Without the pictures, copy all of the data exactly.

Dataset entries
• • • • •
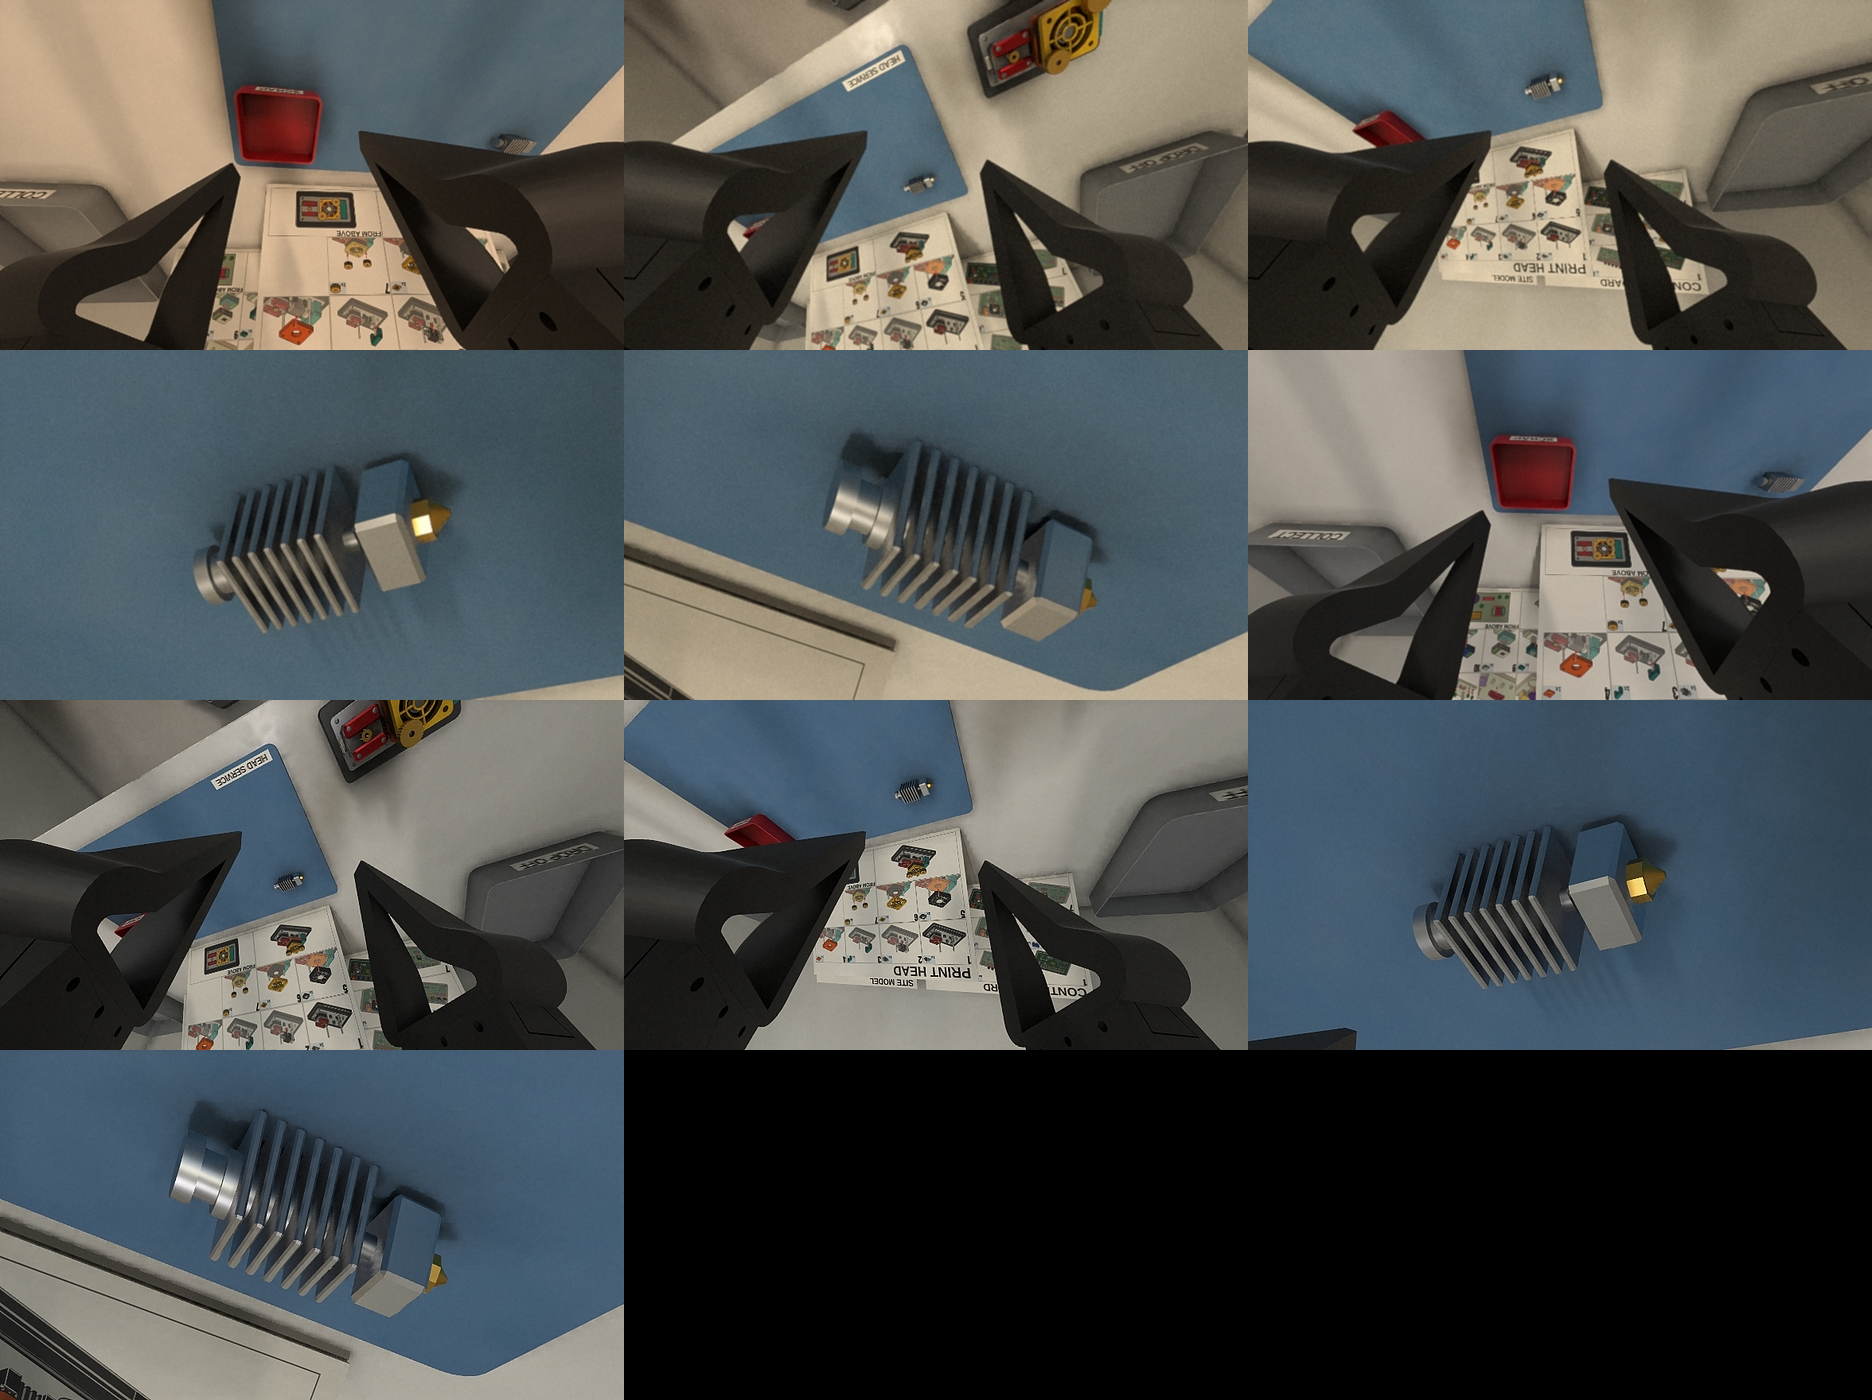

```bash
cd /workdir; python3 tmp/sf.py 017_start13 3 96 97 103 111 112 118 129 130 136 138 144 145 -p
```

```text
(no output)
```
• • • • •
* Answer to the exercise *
```bash
cd /workdir; python3 tmp/sf.py 017_start13 3 96 97 103 111 112 118 129 130 136 138 144 145 -p
```

```text
(no output)
```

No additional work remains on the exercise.